Erlendur had unearthed a lie and he knew there was nothing more valuable for a criminal investigation.

The noise refused to stop, and gradually Erlendur realised that it was his telephone. He answered and heard the hotel manager’s voice.

“You must come down to the kitchen,” the manager said. “There’s someone here you should talk to.”

“Who is it?” Erlendur asked.

“A lad who went home sick the day we found Gudlaugur,” the manager said. “You ought to come.”

Erlendur got out of bed. He was still in his clothes. He went into the bathroom, looked in the mirror and perused the several days” stubble, which made a noise like sandpaper being rubbed over rough timber when he stroked it. His beard was dense and coarse like his father’s.
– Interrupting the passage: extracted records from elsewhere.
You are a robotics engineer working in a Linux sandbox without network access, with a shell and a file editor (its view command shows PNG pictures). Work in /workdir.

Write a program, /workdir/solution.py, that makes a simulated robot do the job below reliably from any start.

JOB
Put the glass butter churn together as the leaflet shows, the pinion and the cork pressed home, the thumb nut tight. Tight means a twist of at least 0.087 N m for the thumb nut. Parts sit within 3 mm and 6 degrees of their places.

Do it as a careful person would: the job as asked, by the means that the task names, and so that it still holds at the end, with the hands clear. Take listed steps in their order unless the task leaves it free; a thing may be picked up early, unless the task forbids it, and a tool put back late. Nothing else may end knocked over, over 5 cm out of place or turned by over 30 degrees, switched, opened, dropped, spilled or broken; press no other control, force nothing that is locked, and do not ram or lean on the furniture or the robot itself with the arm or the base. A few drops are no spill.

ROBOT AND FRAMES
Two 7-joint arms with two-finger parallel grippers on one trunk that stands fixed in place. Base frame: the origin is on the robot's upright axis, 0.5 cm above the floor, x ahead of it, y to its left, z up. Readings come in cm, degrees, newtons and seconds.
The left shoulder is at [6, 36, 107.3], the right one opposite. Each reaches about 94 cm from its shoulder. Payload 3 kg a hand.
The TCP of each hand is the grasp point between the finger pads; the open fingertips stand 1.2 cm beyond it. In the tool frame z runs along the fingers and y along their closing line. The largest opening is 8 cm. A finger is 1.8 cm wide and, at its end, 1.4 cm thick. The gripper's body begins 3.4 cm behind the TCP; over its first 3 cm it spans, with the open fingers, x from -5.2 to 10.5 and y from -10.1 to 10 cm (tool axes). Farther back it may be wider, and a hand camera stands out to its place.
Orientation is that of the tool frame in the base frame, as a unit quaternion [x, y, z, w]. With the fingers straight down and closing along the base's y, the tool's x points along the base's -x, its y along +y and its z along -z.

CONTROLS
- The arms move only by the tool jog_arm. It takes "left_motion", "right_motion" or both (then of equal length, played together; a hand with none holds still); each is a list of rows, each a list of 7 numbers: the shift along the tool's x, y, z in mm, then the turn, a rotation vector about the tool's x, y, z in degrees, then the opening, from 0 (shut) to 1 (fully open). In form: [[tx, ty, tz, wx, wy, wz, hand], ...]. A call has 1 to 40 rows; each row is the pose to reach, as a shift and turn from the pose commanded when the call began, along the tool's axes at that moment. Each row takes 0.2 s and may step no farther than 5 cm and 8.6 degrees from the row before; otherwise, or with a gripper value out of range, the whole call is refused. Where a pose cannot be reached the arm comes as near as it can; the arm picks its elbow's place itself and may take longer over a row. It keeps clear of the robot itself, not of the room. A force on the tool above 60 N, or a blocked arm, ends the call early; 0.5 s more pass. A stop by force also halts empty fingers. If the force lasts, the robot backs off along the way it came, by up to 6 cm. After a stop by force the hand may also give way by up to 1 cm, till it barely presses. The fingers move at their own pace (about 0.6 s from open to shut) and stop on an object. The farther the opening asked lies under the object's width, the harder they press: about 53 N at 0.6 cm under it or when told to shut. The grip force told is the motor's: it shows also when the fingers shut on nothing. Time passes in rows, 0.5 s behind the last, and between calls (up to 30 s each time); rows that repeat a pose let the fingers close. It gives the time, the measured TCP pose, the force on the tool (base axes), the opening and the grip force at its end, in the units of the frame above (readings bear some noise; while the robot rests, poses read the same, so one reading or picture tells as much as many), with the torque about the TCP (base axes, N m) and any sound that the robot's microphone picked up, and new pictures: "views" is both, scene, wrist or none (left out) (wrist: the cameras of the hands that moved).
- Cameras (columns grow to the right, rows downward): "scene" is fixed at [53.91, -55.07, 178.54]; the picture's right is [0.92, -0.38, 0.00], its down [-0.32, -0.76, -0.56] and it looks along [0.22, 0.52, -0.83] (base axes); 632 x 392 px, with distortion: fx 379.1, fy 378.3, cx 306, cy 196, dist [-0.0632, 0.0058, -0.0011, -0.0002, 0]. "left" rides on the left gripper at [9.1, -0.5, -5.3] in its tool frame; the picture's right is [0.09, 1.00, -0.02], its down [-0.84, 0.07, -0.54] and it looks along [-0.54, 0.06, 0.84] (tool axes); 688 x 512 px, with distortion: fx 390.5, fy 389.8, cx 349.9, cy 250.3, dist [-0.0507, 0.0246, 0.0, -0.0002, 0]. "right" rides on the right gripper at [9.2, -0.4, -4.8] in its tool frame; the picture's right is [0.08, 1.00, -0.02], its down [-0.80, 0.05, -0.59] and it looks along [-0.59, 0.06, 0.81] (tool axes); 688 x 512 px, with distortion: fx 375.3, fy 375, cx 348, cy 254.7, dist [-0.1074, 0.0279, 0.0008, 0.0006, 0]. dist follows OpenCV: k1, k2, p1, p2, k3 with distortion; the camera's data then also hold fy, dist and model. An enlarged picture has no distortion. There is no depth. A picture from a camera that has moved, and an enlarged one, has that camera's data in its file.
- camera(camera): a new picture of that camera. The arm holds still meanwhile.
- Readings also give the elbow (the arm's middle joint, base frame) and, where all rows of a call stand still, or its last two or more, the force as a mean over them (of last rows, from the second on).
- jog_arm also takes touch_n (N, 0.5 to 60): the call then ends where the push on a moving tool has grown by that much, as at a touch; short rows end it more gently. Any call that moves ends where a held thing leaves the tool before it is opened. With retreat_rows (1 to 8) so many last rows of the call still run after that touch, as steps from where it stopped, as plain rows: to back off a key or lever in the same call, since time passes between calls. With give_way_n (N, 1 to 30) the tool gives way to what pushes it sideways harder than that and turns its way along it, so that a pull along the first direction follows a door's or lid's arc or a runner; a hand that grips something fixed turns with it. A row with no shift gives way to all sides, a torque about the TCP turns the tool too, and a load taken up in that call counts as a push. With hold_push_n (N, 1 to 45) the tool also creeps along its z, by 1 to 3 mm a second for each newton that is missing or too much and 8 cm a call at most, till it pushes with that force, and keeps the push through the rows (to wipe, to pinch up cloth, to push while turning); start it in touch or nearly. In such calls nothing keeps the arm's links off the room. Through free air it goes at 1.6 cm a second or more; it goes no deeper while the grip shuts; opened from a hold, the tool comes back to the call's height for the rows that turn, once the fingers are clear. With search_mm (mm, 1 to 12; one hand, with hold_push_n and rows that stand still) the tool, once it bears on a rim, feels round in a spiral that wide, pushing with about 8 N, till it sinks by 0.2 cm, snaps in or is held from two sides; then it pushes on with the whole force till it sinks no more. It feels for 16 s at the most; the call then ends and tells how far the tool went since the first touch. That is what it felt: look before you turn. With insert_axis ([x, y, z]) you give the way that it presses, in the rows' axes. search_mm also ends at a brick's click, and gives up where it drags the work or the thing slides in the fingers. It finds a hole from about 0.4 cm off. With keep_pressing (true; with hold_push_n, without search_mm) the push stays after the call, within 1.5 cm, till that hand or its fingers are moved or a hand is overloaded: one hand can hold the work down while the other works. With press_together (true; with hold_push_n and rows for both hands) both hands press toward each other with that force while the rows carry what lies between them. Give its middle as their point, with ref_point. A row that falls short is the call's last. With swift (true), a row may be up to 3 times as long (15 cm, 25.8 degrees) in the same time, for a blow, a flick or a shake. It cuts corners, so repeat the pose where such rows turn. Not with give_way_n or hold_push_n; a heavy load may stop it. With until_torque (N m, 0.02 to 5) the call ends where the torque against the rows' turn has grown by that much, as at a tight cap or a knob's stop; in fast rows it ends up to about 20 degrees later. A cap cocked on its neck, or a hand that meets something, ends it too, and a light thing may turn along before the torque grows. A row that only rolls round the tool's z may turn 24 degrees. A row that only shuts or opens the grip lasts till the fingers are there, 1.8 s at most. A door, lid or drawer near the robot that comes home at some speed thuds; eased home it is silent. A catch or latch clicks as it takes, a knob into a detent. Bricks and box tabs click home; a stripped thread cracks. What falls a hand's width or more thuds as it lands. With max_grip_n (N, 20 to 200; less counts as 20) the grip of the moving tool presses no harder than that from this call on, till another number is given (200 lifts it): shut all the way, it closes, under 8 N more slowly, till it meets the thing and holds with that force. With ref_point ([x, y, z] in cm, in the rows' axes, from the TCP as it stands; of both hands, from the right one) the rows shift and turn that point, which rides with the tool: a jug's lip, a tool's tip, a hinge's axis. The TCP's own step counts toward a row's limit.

Before going downstairs he telephoned Sigurdur Oli and told him to go to with Elinborg to Hafnarfjordur to take Gudlaugur’s sister in for questioning. He would meet them later that day. He did not explain why he wanted to talk to her. He did not want them to blurt it out. Wanted to see her expression when she realised that he knew she had been lying.

When Erlendur went into the kitchen he saw the hotel manager standing with an exceptionally skinny man in his twenties. Erlendur wondered whether the contrast with the manager was playing tricks on his vision; beside him, everyone looked skinny.

“There you are,” the manager said. “Anyone would think I’m taking over this investigation of yours, locating witnesses and whatever.”